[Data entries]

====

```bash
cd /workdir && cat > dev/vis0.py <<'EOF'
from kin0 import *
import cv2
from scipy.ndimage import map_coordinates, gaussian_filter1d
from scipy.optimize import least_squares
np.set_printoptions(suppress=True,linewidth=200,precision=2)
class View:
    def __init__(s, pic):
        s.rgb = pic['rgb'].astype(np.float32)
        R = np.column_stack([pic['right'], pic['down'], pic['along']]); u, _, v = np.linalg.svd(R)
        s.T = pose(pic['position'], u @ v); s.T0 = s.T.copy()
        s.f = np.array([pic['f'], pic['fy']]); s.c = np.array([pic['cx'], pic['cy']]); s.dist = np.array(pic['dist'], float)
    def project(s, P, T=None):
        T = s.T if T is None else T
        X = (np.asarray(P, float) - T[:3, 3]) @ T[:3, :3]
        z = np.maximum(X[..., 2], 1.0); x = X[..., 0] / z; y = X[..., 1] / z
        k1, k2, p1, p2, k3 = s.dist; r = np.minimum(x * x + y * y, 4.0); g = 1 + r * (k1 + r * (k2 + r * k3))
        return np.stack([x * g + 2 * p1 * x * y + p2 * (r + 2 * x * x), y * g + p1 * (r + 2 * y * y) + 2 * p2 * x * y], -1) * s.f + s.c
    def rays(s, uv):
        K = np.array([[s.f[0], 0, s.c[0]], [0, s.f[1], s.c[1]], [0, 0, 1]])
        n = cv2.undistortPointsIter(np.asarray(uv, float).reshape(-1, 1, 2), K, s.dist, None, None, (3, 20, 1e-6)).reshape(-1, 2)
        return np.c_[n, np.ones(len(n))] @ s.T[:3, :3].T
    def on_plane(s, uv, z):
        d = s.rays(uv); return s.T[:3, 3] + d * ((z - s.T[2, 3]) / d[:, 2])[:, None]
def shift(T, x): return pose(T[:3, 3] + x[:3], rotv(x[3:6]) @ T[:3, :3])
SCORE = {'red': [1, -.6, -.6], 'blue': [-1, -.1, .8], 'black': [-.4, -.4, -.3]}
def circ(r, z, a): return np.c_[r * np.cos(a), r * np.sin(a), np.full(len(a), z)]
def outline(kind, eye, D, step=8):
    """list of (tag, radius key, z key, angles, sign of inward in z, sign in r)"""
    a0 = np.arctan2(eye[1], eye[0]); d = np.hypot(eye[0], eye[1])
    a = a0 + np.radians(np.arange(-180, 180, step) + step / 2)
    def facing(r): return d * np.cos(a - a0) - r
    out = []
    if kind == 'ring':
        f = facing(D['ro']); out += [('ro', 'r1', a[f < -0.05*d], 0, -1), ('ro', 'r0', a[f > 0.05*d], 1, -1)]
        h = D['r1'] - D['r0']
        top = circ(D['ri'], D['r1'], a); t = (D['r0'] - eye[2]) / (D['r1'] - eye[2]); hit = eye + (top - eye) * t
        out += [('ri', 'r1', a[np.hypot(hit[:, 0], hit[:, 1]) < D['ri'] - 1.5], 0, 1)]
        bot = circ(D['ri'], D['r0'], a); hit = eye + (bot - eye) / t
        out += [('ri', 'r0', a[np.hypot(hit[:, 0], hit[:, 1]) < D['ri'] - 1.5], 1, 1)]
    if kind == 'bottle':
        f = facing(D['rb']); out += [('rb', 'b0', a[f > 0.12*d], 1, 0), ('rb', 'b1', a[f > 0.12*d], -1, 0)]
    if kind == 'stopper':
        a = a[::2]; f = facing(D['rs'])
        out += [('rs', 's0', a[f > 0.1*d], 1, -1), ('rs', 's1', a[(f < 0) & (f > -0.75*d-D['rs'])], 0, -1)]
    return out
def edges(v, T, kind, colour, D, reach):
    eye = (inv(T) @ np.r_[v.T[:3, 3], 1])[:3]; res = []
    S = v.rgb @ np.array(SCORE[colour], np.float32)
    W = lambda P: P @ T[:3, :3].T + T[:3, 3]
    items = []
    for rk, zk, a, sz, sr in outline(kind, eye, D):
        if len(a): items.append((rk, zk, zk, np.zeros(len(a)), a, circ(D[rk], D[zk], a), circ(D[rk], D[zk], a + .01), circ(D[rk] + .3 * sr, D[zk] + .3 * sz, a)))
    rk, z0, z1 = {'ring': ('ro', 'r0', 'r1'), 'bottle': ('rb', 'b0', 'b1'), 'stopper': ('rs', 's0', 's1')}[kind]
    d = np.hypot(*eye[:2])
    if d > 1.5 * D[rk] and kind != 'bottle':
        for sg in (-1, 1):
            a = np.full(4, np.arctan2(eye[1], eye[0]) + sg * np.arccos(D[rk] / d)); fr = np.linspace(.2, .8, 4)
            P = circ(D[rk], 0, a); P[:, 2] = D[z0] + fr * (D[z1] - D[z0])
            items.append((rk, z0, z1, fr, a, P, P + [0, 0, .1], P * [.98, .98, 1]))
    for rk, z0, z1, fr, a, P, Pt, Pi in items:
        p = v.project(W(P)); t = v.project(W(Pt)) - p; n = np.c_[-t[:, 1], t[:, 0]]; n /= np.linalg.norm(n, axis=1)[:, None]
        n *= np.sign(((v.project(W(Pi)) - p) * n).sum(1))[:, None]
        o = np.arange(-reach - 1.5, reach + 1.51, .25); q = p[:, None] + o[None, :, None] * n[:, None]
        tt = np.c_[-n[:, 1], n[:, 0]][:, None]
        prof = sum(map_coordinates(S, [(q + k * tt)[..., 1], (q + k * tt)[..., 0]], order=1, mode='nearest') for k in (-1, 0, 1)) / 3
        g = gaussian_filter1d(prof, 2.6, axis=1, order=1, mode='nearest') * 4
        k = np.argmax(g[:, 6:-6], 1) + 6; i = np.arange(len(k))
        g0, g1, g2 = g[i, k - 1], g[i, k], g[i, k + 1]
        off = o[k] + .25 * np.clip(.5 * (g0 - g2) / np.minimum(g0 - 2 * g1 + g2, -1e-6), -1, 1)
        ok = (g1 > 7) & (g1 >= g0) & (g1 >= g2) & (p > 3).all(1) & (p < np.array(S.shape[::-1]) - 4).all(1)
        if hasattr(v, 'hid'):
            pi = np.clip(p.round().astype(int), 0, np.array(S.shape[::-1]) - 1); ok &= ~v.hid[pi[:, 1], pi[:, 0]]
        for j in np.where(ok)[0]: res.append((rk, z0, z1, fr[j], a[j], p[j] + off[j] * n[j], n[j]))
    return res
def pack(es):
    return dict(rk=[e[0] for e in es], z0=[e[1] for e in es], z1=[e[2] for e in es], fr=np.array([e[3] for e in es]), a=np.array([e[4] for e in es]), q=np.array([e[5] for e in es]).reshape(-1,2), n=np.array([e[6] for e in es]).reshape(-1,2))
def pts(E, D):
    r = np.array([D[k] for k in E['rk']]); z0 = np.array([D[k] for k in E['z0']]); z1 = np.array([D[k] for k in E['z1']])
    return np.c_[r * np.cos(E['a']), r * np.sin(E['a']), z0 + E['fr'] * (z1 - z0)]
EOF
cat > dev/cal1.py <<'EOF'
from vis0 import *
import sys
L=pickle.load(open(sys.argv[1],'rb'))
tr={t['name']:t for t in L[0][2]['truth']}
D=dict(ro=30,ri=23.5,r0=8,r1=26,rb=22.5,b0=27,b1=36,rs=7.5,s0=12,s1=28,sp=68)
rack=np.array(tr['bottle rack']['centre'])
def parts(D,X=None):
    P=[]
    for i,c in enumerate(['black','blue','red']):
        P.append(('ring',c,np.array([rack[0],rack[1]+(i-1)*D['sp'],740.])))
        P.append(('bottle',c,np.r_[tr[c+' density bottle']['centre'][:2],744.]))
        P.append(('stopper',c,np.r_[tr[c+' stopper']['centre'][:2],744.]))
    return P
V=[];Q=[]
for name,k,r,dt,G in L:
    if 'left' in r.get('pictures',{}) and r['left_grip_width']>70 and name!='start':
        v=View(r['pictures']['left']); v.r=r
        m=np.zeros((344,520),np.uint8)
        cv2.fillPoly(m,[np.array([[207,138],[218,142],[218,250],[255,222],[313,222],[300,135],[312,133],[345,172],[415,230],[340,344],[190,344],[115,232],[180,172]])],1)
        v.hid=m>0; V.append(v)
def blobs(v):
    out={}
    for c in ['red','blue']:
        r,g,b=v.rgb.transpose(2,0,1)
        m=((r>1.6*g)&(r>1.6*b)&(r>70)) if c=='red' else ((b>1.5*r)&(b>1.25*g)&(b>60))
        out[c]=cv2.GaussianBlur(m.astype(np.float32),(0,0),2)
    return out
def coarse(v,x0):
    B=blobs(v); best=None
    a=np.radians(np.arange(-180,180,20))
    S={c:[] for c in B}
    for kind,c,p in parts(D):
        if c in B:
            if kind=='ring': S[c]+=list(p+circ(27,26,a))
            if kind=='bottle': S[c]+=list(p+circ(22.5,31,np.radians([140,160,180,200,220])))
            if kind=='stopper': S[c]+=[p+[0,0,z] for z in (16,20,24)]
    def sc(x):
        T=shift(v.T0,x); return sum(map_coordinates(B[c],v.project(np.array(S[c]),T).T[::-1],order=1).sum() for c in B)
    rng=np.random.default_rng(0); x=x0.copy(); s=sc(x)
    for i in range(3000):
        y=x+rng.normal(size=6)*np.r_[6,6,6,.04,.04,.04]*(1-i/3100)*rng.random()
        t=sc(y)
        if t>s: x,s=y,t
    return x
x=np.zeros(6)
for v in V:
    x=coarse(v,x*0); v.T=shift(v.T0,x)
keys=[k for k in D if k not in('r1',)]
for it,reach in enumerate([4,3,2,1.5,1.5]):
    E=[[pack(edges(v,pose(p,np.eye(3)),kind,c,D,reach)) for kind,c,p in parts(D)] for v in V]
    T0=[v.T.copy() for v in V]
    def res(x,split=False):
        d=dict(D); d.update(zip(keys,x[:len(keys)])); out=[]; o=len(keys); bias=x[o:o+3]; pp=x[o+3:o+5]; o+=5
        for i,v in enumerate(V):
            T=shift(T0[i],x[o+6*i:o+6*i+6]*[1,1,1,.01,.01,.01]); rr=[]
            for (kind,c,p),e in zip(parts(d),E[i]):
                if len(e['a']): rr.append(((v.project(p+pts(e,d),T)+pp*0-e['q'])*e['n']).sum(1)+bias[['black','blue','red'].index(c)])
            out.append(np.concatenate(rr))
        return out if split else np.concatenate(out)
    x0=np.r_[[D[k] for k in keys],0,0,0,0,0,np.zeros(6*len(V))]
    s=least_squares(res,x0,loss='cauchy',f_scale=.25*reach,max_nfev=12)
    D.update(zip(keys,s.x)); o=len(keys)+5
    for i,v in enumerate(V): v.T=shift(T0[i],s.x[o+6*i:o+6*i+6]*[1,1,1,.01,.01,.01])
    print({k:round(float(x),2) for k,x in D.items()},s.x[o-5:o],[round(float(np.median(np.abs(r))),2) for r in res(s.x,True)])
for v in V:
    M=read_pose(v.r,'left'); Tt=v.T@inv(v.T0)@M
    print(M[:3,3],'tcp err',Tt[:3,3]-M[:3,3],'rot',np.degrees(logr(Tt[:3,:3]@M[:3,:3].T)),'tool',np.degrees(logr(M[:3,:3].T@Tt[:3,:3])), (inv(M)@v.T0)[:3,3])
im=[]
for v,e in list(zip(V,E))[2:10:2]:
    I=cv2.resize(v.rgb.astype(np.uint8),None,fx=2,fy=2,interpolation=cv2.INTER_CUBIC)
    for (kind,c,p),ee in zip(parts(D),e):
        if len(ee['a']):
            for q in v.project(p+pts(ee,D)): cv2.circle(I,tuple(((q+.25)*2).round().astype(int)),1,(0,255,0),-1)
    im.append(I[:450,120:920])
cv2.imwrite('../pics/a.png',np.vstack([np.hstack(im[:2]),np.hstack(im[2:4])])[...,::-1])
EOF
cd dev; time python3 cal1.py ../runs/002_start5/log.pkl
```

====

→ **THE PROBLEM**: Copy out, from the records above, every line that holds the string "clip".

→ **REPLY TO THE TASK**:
        off = o[k] + .25 * np.clip(.5 * (g0 - g2) / np.minimum(g0 - 2 * g1 + g2, -1e-6), -1, 1)
            pi = np.clip(p.round().astype(int), 0, np.array(S.shape[::-1]) - 1); ok &= ~v.hid[pi[:, 1], pi[:, 0]]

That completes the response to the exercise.